О, эта ночь! Кажется, она никогда не закончится!.. И какой-то жар изводит мое тело; и я чувствую, что Они там — что и Они сейчас мучаются вместе со мною. И они ждут, что я напишу правду. Я чувствую себя таким слабым, что, быть может, с зарею умру… Да как же так, ведь главная часть моей истории тогда останется не рассказанной?!.. О нет — я буду писать до зари, пока будет двигаться перо — и я уж это то должен досказать.
Здесь, про милую Веронику осталось совсем немного, но вот слезы — слезы по моим щекам катятся! Эта глава должна быть записана, это должны узнать люди!..
Придай мне сил, свет иль тьма, придайте мне сил Назгулы! Заберите мою душу к себе, в страдание, но дайте — дайте мне закончить! Вероника!..
— Вероника!!! Вероника!!! Вероника!!! — три эти вопля слились в один, а вмести с ними был еще и мучительный вой горбатого.
Все они разом бросились вслед за нею, но было уже слишком поздно.
Впрочем, Вероника еще могла вернуться (и она чувствовала это) — если бы она тут повернулась, то оказалась бы под их защитой, и они, уверен, смогли бы уберечь ее. Но, ведь, перед ней был ребенок, и оставить его, значило тоже, что оставить самое себя. Нет, нет — хаос не был властен над нею, пусть все вокруг дергались и ломались, а она парила в нежном, поцелуями ее наполняющем облаке — она настолько их всех любила, что все они были частью ее духа.
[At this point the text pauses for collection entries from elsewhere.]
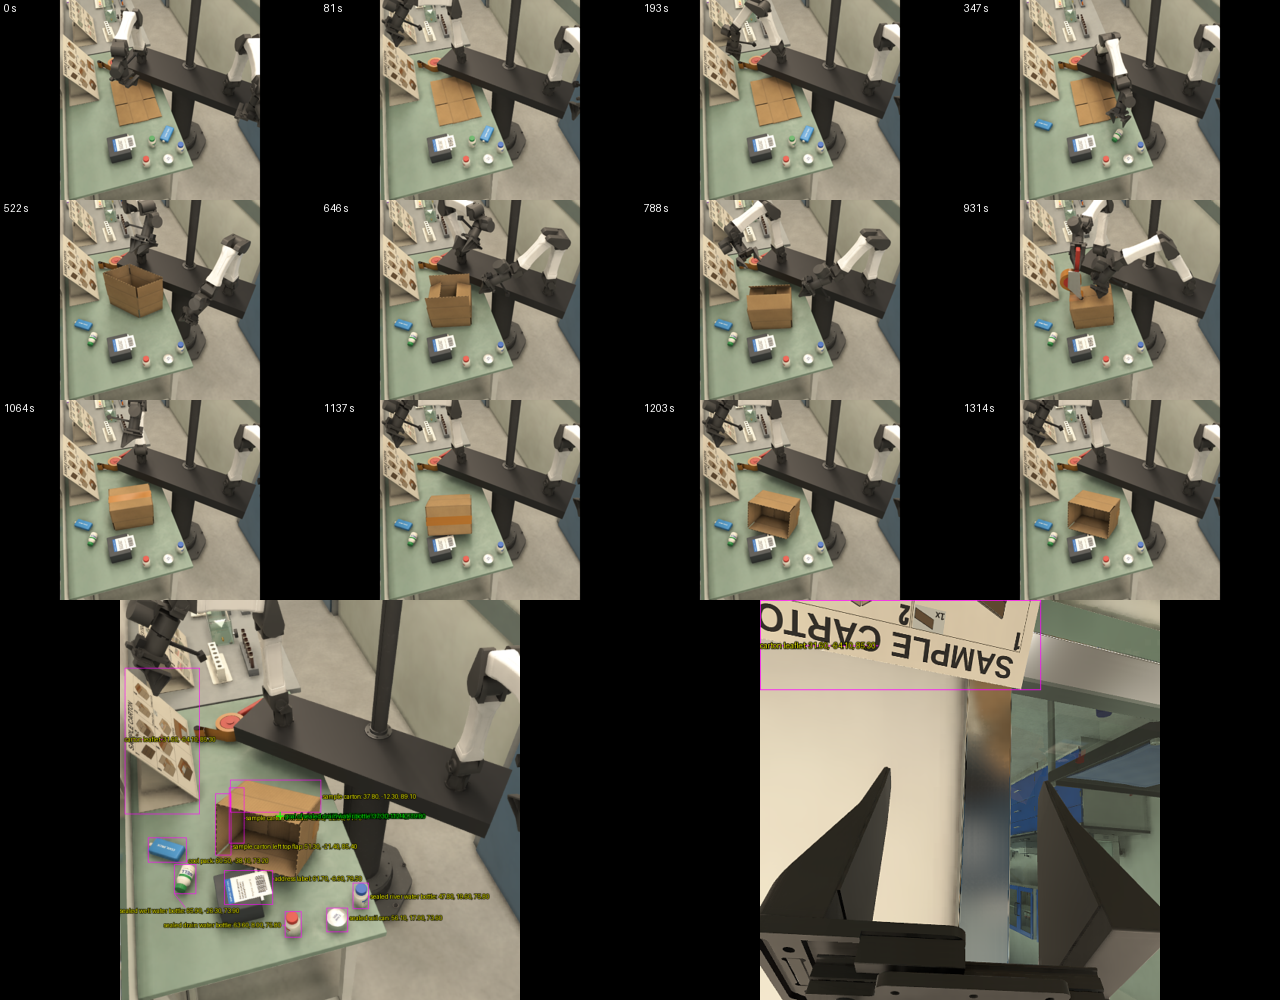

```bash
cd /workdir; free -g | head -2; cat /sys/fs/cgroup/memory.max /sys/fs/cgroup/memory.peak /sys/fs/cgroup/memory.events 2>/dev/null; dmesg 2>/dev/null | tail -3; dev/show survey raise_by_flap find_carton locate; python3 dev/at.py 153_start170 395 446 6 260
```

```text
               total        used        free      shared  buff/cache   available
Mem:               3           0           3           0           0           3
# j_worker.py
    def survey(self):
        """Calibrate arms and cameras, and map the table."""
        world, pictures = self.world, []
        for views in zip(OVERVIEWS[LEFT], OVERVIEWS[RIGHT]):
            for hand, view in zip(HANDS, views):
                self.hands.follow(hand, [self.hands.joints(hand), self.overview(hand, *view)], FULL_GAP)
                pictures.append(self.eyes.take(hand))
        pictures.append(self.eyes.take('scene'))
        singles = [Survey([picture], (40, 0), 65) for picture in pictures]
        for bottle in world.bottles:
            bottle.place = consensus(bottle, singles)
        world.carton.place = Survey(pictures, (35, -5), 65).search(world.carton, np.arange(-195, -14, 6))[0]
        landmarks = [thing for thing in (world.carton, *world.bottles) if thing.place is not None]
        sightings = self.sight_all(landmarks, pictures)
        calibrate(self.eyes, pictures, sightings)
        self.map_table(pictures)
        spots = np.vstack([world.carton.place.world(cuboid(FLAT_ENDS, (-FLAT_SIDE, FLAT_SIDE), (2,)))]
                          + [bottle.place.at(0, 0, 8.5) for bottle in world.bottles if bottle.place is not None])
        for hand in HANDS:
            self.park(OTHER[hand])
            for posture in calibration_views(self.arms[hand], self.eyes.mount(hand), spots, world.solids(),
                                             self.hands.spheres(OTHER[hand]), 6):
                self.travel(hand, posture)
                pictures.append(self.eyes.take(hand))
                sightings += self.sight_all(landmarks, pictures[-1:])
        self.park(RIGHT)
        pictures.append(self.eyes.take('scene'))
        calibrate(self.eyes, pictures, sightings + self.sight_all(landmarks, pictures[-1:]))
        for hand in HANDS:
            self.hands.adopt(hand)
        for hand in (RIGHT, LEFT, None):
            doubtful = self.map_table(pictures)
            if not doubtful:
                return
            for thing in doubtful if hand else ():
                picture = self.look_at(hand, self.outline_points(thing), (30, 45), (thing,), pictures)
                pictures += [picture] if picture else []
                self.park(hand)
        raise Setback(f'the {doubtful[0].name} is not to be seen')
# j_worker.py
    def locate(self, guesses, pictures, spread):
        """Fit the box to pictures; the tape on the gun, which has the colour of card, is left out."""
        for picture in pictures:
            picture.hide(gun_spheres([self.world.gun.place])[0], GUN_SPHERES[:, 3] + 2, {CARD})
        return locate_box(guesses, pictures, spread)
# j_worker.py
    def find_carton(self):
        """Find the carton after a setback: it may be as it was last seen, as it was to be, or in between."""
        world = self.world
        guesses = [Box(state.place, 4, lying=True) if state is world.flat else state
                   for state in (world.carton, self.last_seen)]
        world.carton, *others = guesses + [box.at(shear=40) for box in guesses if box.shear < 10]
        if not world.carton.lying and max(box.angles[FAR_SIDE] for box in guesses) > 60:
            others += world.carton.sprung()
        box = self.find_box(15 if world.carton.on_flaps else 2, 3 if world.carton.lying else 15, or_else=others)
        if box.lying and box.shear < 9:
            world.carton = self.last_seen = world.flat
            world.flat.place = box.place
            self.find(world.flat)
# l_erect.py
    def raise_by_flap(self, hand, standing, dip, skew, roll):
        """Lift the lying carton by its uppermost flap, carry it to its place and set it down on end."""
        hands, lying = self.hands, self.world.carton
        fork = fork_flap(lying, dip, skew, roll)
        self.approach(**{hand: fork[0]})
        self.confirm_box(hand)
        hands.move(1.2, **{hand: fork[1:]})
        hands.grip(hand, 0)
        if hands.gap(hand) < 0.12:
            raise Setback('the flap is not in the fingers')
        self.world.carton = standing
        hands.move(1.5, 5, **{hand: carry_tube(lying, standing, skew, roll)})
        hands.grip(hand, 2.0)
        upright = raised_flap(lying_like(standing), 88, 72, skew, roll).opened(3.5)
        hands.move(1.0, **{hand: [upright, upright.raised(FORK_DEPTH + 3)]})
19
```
Она несла в себе рай, но окружающий хаос не мог этого принять — одновременно обрушился на нее этот вал, и она обхватила, нежно прижала к себе этого ребеночка ни в чем не повинного, вскрикнувшего с любовью: «Мама!»
В это же мгновенье, замер ветер, и снежинки с такой отчаянной силой мчавшиеся до этого, теперь усмирились — только живые порождали вопли, окружающее безмолвствовало. Впрочем — и эти вопли, в то же мгновенье стали умолкать — всякое движенье прекращалось; ибо до этого все чувствовали лихорадочное возбужденье — все не могли хоть на мгновенье задуматься, что творят они — теперь окружающая ярость усмирилась — вдруг, какая-то жуткая, вековечная тоска тихо застонала в этом мрачном воздухе, и, плавно опускаясь, полетели крупные, темно-серые снежинки. Остановилась, и тут же покрылась ледяной коростой кровавая грязь и снег уже стал скапливаться на ней маленькими холмиками — словно бы многочисленные надгробья вырастали на глазах. Еще кричали, стонали — но все тише, тише — они тянулись к этому безмолвию, надеялись, что хоть оно даст исход их безумию.
Следующий сонет был произнесен Робином, когда он шел к тому месту, где вал Цродграбов налетел на Веронику и ребенка, и с треском разорвавшись в стороны, затих — там было что-то бесформенное темное, уже заносимое снегом. Когда Робин говорил эти строки, у него разорвалась, и кровью залило все лицо вена над виском единственного глаза (впрочем — и это ничтожная деталька, и это так — блеклая крапинка, перед тем, что тогда в душе его было). Впрочем, вот и этот сонет — как он дошел до меня, кем то от кого услышанный, кем-то записанный:
Итак, в тишине, окруженные плавным движеньем снежинок, они медленно опустились на колени перед Ней. Описывать, что стало с ее телом… зачем?.. Быть может, вы думаете, что от описания страшных ран, на этой юной красе будет передано то, что испытывали они?.. Нет, нет — они вовсе и не замечали этих страшных ран — телесное не было значимо для них и раньше, ну а в эти то величественные мгновенья — тем более.
Из глаз каждого во все время этого беспрерывно вырывались слезы, а Робин и вовсе ничего не видел — ведь, лицо его покрывала кровь. Он не пытался эту кровь вытереть, ведь глазами бы он увидел только некие чуждые формы плоти, тогда как он все видел и чувствовал и без того, своими внутренними, духовными очами.